Wakil Ketua Umum Partai Gerindra Ferry Juliantono mengatakan, salah satu cara untuk mengalahkan Jokowi adalah dengan membentuk tiga poros atau tiga kandidat Capres. Hal itu sebagaimana menumbangkan Gubernur DKI Jakarta Basuki Tjahaja Purnama (Ahok) pada Pilpada DKI 2017 silam.

Dimana, Ferry meyakini, pada putaran pertama Pilpres 2019 nanti, tidak ada satu calon pun yang memperoleh suara lebih dari 50 persen. Sehingga, Pilpres dilanjutkan ke putaran kedua bagi pemilik suara terbanyak dan kedua.

"Kita berharap ada tiga pasangan calon, jadi seperti Pilkada DKI," kata Ferry, dalam sebuah diskusi Polemik bertajuk "Jokowi Pilpres dan Kita" di Warung Daun, Cikini, Jakarta, Sabtu (3/3).

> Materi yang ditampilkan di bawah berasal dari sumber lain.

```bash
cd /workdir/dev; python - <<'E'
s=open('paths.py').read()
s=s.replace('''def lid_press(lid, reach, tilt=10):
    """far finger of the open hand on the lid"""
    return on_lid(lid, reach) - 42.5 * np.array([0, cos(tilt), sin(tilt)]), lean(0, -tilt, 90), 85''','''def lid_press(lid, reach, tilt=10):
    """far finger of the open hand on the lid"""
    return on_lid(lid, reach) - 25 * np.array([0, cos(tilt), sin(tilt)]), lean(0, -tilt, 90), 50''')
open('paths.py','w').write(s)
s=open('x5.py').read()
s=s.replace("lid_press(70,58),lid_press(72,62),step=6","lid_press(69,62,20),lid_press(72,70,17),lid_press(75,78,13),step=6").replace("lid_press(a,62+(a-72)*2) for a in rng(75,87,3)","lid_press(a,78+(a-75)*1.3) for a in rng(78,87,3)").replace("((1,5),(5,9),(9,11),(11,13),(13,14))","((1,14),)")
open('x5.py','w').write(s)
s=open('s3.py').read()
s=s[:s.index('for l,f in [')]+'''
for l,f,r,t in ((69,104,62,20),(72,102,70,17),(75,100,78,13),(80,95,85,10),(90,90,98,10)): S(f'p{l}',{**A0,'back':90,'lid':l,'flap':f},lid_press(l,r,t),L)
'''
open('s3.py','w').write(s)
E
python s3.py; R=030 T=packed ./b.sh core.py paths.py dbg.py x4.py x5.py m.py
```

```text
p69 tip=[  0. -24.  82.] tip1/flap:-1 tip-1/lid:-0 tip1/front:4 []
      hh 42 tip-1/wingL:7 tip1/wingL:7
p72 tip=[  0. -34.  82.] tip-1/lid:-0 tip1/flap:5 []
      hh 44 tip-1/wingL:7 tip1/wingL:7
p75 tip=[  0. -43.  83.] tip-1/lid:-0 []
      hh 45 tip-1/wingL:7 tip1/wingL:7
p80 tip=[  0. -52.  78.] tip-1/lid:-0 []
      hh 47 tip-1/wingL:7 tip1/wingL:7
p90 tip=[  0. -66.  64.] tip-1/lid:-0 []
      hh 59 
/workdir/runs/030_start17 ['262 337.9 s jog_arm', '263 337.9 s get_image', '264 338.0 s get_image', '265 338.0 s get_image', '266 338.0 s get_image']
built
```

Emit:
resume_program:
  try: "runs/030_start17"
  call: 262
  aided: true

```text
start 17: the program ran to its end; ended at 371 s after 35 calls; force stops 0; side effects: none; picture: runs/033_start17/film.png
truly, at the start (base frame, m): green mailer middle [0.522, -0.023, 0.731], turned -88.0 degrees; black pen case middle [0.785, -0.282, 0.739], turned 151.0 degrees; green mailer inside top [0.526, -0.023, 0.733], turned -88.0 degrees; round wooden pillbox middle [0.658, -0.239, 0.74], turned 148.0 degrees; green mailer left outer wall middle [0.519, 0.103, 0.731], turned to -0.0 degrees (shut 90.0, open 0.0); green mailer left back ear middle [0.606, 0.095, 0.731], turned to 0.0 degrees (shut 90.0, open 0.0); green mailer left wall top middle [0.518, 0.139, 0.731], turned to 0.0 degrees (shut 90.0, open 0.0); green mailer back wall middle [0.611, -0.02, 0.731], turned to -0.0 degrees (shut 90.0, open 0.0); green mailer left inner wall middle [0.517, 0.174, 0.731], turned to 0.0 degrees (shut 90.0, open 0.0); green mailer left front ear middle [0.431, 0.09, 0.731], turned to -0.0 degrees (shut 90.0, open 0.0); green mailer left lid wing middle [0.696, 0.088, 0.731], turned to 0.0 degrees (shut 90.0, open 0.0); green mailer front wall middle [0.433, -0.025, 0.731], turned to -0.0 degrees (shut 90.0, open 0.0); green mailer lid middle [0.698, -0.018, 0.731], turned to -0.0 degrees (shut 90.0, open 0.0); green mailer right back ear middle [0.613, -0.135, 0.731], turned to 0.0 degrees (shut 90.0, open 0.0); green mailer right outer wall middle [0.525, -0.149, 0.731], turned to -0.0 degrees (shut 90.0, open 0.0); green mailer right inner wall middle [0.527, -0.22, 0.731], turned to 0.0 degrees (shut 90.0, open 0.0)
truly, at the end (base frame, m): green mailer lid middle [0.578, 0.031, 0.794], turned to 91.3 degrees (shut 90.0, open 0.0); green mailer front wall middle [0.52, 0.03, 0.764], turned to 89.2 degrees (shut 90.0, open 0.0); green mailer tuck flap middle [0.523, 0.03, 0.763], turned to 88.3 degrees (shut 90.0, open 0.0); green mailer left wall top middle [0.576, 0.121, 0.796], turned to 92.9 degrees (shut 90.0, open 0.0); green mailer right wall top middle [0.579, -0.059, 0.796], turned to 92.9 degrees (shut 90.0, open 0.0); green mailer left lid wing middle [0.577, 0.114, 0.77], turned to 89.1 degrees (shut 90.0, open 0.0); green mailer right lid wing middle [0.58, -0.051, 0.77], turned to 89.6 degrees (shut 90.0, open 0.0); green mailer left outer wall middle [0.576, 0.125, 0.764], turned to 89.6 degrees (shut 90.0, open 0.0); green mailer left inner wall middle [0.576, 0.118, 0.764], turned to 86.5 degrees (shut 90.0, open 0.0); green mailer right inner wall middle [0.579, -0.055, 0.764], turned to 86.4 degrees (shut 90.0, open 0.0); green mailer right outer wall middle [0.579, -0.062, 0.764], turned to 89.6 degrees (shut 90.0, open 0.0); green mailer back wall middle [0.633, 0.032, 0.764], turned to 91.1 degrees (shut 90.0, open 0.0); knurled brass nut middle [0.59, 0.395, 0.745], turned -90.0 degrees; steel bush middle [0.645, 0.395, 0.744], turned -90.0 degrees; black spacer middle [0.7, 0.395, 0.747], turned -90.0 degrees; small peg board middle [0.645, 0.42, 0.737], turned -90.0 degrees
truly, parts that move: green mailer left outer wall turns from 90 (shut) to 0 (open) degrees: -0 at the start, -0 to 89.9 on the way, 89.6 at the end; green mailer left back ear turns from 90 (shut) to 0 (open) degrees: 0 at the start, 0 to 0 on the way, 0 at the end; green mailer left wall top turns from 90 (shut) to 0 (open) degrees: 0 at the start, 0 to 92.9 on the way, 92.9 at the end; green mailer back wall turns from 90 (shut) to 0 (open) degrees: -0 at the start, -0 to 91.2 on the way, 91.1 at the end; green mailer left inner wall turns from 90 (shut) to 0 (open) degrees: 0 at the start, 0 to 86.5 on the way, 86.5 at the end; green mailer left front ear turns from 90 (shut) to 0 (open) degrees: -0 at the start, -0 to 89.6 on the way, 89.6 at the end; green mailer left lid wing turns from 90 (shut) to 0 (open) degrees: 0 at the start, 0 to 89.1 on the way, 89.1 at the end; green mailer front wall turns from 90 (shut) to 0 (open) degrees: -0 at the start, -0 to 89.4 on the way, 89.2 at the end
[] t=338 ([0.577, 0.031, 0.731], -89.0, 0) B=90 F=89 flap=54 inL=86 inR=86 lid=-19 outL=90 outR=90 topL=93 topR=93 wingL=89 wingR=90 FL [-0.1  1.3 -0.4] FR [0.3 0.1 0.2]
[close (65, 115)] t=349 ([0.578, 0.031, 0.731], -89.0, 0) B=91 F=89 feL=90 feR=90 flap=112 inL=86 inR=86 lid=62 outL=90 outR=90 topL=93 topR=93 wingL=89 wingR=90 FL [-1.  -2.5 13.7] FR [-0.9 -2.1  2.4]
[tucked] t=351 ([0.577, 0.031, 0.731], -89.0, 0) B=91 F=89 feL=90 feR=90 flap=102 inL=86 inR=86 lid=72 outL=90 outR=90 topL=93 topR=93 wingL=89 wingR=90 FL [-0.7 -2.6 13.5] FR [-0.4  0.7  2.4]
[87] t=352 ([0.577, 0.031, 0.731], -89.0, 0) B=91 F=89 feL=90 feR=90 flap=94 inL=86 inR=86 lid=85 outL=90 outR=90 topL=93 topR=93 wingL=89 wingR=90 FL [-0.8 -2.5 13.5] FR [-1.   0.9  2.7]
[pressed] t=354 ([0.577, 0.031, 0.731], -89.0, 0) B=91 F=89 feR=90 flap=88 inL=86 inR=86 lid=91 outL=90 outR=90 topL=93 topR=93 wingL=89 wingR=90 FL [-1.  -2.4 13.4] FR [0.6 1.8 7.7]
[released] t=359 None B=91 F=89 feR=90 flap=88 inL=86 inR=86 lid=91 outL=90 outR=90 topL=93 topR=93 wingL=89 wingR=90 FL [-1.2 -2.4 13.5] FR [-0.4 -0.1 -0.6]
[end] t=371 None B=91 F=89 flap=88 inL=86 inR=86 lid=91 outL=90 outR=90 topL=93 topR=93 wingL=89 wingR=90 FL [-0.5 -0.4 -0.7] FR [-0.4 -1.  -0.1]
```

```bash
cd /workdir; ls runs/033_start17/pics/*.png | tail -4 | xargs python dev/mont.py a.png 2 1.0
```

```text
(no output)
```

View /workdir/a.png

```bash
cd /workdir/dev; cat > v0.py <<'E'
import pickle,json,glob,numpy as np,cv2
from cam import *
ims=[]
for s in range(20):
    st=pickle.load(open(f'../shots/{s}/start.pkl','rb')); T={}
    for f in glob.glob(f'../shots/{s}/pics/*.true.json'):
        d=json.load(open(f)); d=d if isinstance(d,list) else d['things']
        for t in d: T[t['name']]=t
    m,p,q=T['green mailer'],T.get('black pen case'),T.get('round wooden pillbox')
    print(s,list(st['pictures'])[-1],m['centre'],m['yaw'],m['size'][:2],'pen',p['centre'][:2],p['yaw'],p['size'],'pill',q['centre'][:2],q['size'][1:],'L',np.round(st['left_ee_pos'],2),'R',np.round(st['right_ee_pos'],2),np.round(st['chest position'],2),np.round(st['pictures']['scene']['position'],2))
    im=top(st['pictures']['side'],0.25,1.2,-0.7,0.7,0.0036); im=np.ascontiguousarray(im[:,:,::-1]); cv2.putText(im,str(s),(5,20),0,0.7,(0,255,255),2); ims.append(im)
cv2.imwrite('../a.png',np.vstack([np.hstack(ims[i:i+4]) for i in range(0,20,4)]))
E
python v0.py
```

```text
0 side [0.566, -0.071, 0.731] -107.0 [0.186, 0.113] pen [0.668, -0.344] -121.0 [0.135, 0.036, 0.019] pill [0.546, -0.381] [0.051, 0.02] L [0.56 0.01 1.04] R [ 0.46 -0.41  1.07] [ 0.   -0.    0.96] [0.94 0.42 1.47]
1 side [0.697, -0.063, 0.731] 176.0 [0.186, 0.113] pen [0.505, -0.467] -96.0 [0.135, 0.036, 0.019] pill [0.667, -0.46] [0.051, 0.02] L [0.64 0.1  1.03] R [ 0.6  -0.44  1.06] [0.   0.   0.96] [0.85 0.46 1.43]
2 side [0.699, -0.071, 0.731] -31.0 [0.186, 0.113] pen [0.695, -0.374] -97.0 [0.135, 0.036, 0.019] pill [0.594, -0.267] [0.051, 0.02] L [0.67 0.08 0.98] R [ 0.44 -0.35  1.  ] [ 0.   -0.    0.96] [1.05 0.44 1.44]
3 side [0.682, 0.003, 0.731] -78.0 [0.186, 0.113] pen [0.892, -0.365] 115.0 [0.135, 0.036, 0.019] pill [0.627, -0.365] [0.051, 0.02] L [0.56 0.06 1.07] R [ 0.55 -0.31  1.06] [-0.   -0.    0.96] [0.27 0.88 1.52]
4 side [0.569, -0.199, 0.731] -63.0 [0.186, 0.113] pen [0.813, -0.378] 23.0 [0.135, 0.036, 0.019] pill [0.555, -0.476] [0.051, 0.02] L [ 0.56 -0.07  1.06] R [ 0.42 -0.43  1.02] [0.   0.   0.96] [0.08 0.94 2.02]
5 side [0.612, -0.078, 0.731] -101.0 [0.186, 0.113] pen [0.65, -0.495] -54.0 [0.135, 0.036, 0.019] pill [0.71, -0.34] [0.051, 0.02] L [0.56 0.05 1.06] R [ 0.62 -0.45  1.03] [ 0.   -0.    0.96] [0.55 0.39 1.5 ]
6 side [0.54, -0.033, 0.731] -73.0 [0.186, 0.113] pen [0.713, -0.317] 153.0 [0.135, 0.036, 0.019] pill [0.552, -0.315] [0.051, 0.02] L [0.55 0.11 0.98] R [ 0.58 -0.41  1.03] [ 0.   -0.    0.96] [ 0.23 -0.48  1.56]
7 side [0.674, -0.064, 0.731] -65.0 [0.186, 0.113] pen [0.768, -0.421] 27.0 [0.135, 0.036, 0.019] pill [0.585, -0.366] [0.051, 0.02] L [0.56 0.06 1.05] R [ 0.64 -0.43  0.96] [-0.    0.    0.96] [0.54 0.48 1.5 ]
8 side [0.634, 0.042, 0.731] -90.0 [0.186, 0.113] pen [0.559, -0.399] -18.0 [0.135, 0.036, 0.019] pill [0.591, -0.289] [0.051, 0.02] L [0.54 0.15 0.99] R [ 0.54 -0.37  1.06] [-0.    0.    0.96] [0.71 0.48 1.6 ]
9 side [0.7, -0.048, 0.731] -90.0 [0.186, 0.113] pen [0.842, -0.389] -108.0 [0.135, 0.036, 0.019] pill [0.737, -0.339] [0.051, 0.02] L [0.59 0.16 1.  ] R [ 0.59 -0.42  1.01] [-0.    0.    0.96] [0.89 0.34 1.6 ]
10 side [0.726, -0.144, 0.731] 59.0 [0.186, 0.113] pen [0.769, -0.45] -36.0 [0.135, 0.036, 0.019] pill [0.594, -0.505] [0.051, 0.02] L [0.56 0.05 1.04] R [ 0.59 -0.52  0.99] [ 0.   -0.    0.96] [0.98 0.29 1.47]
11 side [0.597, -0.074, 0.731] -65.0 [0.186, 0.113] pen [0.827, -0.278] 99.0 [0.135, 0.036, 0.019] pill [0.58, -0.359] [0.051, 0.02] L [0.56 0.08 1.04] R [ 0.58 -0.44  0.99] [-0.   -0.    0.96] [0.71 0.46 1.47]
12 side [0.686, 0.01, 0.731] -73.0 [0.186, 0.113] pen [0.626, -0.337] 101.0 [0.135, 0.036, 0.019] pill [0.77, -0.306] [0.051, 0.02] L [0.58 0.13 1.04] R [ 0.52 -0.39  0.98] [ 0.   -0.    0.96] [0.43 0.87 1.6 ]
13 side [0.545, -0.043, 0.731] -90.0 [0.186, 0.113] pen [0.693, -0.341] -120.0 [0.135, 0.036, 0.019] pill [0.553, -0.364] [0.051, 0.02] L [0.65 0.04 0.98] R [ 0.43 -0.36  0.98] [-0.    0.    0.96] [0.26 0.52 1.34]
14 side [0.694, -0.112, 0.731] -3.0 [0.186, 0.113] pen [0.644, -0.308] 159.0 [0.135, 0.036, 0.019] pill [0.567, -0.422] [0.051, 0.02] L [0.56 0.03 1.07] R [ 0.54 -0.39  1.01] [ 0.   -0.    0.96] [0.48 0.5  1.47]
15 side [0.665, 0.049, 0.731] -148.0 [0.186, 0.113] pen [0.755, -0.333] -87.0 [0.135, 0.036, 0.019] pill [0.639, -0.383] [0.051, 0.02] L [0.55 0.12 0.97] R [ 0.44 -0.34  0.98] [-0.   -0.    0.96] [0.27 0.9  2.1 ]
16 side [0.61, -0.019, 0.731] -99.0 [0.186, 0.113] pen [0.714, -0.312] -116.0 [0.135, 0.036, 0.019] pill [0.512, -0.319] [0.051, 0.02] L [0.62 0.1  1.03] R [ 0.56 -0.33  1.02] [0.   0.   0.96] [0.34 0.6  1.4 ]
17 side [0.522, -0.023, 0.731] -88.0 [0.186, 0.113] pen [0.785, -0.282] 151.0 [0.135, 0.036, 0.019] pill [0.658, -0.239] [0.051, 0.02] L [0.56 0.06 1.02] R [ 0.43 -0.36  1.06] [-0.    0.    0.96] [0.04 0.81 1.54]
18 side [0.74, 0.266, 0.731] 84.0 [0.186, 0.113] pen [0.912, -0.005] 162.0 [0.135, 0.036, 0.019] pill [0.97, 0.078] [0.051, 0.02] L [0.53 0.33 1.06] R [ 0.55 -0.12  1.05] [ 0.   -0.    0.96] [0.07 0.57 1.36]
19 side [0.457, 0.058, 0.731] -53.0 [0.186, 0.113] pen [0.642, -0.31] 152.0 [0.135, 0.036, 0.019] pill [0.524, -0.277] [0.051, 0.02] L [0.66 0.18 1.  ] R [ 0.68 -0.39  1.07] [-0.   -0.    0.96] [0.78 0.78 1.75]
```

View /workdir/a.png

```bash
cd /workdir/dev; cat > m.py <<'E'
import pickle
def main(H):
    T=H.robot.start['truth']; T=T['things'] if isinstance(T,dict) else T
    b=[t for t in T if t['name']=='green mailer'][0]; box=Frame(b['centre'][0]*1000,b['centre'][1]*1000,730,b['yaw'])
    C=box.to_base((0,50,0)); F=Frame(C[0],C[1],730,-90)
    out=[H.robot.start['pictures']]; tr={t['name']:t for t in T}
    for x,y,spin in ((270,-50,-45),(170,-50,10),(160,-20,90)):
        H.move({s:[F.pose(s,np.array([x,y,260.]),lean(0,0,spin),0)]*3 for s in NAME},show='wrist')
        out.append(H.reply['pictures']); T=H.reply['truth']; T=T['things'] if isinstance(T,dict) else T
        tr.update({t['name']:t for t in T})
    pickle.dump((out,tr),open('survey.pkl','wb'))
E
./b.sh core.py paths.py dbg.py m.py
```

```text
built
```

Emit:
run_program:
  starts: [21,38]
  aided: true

Dari peta politik yang terjadi saat ini, kata Ferry, peluang untuk tiga pasangan capres masih terbuka lebar. Dimana, hingga saat ini lima partai politik belum memutuskan dukungannya pada Pilpres 2019.

Sehingga, kata Ferry, jika Gerindra membentuk koalisi dengan Partai Keadilan Sejahtera (PKS), maka tersisa Partai Demokrat, Partai Kebangkitan Bangsa (PKB), dan Partai Amanat Nasional (PAN) untuk membuat poros baru.

"Apalagi kalau ada partai yang sudah mengusung Jokowi tapi kecewa karena rebutan wapres," katanya.

Diketahui, Pilkada DKI 2017 yang lalu, ada tiga pasangan calon gubernur (Cagub), yakni pasangan Ahok-Djarot Saiful Hidayat, Agus Harimurti Yudhoyono (AHY)-Sylviana Murni, dan Anies Baswedan-Sandiaga Uno.

Pada putaran pertama Pilkada DKI tidak ada pasangan yang memperoleh suara 50 persen plus satu. Sehingga, pasangan Ahok-Djarot dengan pasangan Anies-Sandi kembali bertarung di putaran kedua. Di putaran kedua, Anies-Sandi dapat mengalahkan Ahok-Djarot sebagai incumbent.